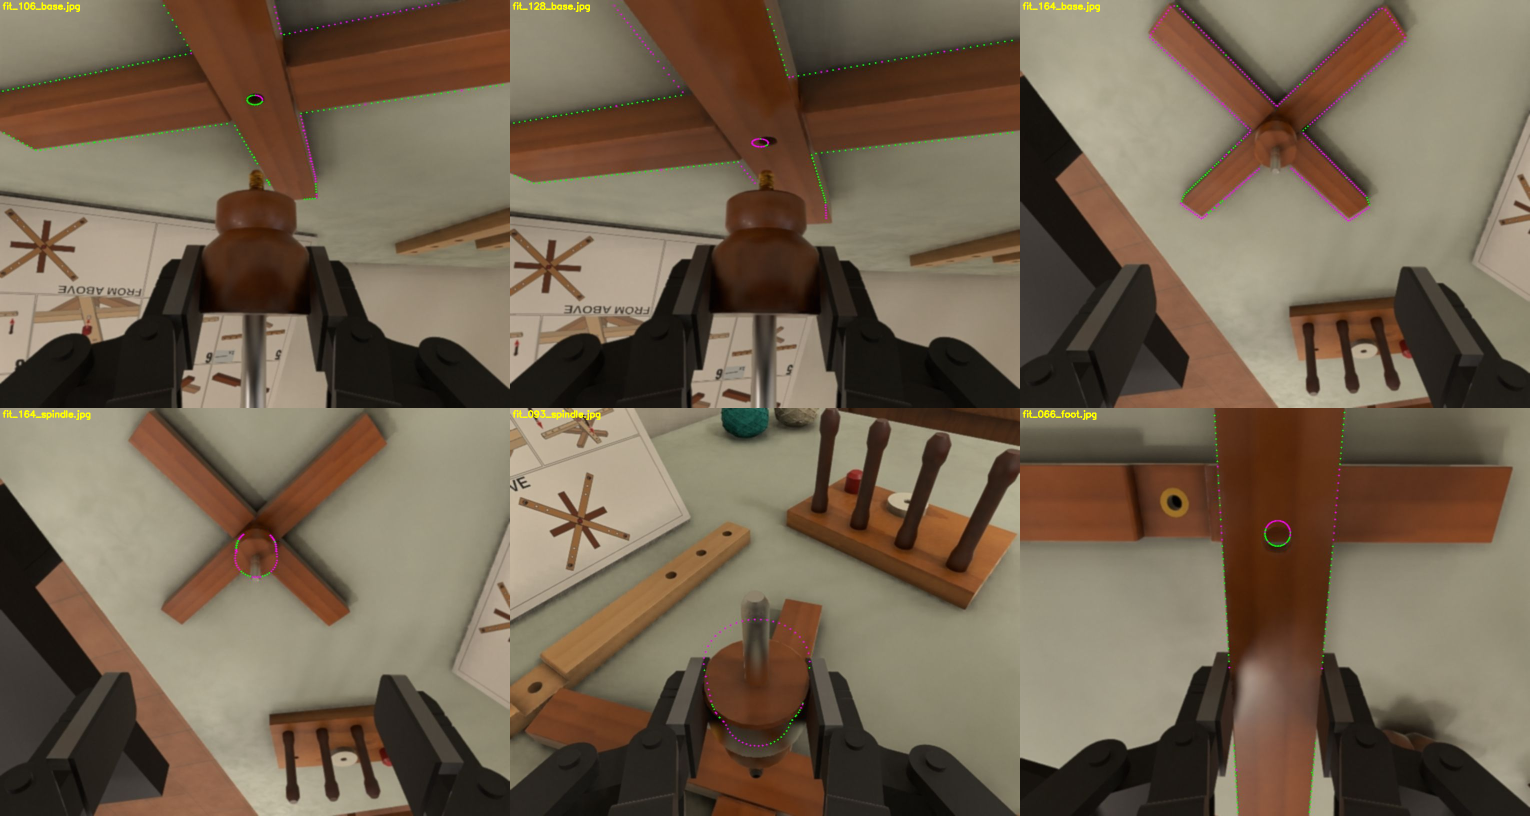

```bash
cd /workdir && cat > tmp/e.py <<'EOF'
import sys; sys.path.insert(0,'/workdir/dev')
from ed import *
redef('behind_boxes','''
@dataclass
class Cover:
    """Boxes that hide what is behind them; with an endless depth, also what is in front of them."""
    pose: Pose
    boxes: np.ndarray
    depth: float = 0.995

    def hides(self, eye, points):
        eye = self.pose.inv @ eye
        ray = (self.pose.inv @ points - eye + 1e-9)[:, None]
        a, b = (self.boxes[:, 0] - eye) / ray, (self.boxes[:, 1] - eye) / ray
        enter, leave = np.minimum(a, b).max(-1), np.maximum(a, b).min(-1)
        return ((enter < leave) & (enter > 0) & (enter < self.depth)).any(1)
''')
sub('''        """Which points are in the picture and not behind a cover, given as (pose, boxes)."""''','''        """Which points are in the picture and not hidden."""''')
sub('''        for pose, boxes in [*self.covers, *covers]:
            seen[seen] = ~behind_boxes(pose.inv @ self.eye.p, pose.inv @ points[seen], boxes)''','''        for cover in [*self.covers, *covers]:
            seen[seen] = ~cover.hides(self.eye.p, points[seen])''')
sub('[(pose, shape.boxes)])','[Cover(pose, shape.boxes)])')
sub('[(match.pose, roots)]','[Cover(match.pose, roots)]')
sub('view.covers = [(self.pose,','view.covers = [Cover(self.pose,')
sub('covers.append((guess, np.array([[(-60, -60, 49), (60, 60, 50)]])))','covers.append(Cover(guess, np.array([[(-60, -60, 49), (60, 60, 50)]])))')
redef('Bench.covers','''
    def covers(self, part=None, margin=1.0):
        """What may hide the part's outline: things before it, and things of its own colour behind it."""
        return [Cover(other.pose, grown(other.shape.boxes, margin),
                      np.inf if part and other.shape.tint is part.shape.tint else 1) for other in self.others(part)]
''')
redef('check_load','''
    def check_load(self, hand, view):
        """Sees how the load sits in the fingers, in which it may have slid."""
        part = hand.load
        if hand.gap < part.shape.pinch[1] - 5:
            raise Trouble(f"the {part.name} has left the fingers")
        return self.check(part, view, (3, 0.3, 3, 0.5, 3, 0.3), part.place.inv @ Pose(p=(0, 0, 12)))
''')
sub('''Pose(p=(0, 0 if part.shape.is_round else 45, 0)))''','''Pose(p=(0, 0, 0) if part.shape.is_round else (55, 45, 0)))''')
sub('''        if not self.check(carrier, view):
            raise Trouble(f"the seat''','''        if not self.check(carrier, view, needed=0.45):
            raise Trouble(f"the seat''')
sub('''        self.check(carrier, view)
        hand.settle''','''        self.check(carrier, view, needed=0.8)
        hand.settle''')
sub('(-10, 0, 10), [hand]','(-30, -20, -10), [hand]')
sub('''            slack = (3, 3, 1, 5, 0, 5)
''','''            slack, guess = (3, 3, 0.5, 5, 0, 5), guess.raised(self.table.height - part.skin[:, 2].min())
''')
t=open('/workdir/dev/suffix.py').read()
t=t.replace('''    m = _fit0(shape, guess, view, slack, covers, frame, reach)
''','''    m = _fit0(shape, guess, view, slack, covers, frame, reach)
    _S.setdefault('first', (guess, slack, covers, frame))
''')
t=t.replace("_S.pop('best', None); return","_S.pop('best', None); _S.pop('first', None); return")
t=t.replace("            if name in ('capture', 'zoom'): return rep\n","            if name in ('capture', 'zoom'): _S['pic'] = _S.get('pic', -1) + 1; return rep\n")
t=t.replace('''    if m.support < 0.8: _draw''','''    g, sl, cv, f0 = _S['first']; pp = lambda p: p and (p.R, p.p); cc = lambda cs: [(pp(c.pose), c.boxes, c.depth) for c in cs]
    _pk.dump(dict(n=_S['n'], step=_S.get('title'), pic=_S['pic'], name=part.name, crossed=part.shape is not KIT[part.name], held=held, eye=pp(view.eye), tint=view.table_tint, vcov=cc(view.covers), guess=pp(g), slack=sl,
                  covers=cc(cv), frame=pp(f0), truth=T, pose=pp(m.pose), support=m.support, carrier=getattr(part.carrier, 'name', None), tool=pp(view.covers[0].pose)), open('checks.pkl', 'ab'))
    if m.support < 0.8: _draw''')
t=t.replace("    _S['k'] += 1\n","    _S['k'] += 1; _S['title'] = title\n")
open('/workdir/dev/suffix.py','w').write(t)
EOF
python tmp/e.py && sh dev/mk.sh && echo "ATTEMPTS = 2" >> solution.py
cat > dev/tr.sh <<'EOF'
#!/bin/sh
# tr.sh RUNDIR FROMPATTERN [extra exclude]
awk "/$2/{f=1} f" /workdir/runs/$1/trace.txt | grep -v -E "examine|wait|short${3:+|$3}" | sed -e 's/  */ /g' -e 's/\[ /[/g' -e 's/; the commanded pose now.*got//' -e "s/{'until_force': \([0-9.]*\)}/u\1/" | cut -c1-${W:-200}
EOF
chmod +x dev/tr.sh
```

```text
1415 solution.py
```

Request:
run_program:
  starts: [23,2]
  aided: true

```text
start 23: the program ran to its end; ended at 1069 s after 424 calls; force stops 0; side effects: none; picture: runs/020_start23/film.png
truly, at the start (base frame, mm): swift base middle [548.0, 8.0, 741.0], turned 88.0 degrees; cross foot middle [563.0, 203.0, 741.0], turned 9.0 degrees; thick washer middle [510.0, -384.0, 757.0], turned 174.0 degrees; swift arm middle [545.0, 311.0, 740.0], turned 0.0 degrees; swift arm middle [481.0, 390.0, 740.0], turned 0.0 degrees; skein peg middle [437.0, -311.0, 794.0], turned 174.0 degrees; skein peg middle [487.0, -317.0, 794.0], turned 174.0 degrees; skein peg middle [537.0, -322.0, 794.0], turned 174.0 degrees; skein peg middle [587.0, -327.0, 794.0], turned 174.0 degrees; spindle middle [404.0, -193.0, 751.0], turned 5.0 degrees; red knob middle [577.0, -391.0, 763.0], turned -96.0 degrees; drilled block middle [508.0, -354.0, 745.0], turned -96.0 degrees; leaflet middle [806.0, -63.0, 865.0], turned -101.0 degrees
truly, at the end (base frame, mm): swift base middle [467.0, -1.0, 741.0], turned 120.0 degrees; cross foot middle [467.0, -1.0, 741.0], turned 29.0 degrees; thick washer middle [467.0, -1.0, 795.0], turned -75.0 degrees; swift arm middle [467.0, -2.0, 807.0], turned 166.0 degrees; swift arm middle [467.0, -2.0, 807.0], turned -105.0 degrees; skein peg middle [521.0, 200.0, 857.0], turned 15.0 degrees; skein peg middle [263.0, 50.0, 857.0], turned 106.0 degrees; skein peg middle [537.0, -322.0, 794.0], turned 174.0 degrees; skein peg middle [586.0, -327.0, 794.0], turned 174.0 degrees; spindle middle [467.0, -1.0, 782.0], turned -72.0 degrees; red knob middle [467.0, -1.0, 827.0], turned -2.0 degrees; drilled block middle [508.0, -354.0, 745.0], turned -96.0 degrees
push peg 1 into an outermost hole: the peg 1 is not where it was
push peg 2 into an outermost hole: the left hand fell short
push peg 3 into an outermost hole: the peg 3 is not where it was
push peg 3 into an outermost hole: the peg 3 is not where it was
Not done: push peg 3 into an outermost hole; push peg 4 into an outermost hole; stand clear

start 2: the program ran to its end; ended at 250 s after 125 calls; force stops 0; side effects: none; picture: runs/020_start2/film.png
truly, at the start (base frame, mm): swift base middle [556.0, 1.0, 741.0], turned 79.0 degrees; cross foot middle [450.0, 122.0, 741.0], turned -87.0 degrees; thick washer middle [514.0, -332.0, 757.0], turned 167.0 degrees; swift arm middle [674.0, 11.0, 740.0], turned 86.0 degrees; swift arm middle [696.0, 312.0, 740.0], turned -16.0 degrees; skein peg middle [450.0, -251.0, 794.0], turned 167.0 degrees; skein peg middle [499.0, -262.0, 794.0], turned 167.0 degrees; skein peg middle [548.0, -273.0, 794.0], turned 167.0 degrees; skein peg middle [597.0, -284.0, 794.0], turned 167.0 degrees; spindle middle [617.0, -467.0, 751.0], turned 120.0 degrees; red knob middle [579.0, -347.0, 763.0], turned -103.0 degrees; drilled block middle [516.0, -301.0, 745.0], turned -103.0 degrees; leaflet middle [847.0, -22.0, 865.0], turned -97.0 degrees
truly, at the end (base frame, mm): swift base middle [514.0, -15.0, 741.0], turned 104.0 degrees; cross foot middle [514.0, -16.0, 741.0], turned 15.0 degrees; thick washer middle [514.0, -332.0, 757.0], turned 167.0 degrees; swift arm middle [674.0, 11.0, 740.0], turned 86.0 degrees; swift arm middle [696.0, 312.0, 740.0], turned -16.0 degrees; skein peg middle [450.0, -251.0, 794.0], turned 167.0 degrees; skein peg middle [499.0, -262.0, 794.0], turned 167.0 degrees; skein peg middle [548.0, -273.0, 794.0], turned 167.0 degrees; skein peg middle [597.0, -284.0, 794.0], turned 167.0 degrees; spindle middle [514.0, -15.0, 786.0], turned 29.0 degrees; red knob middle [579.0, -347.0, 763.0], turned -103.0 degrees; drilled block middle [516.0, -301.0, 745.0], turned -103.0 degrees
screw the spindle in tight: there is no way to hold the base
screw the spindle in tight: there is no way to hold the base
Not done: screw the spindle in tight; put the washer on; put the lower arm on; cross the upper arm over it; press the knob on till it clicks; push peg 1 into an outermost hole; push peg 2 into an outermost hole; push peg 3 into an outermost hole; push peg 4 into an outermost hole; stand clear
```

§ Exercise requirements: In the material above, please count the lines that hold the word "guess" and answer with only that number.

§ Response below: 6